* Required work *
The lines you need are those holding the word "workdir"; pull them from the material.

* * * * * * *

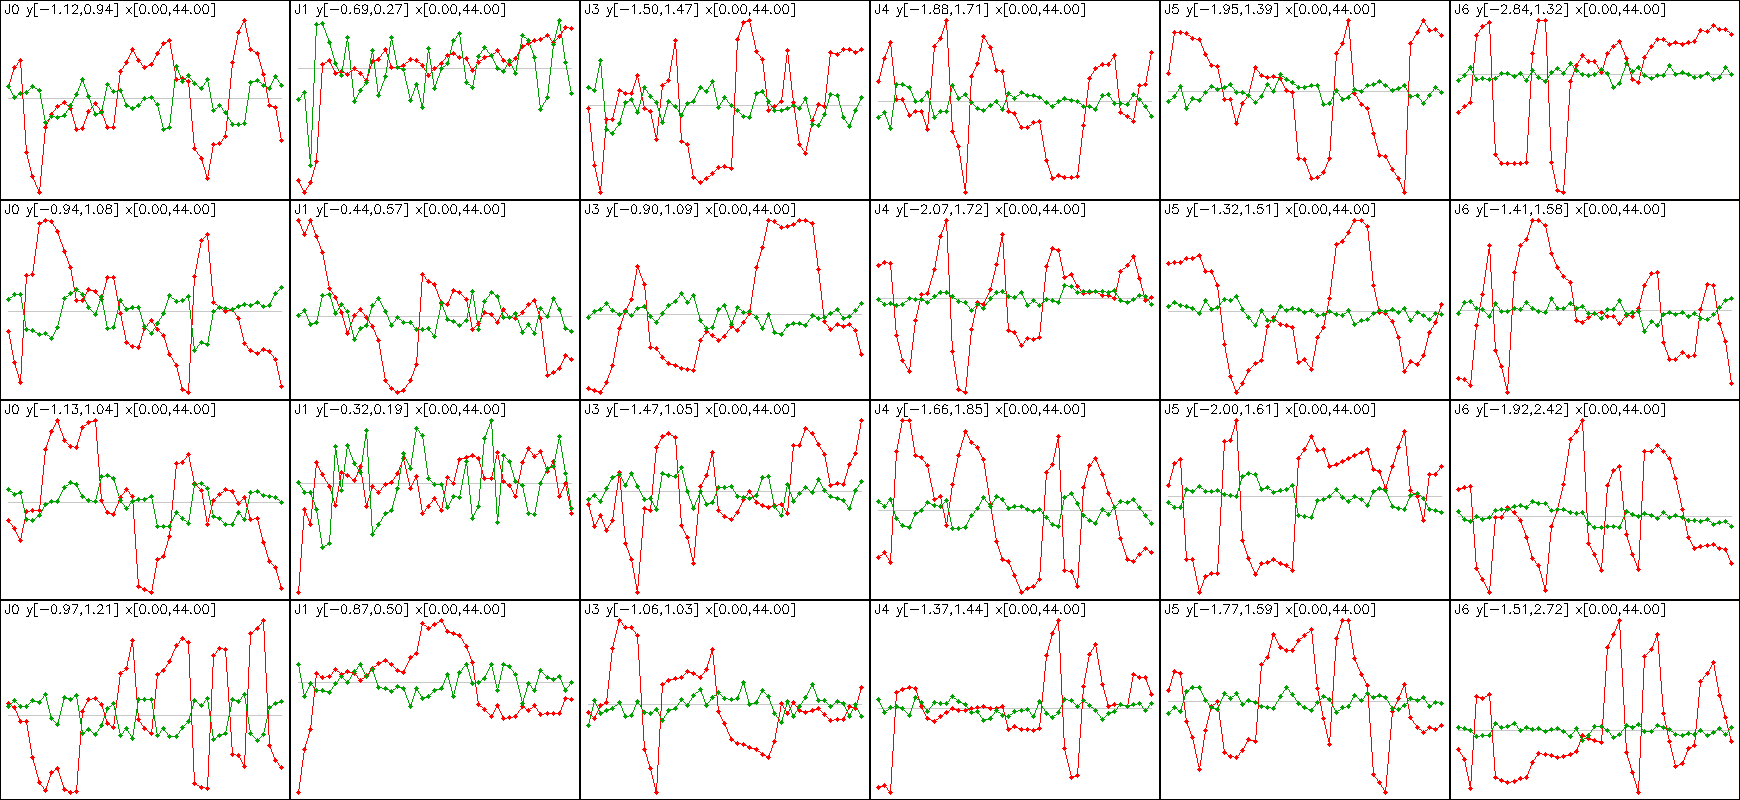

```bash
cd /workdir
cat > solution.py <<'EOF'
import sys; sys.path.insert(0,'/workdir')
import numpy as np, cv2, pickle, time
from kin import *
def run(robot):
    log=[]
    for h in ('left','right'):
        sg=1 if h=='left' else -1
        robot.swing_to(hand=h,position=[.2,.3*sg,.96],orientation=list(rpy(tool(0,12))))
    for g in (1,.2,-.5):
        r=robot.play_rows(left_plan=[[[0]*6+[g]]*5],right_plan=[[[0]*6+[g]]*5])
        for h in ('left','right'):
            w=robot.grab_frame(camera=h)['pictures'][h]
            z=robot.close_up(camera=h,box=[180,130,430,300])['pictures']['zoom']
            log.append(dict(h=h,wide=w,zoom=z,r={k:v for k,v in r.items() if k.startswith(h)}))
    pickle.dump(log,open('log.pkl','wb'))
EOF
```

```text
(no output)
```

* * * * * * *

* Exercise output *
cd /workdir
import sys; sys.path.insert(0,'/workdir')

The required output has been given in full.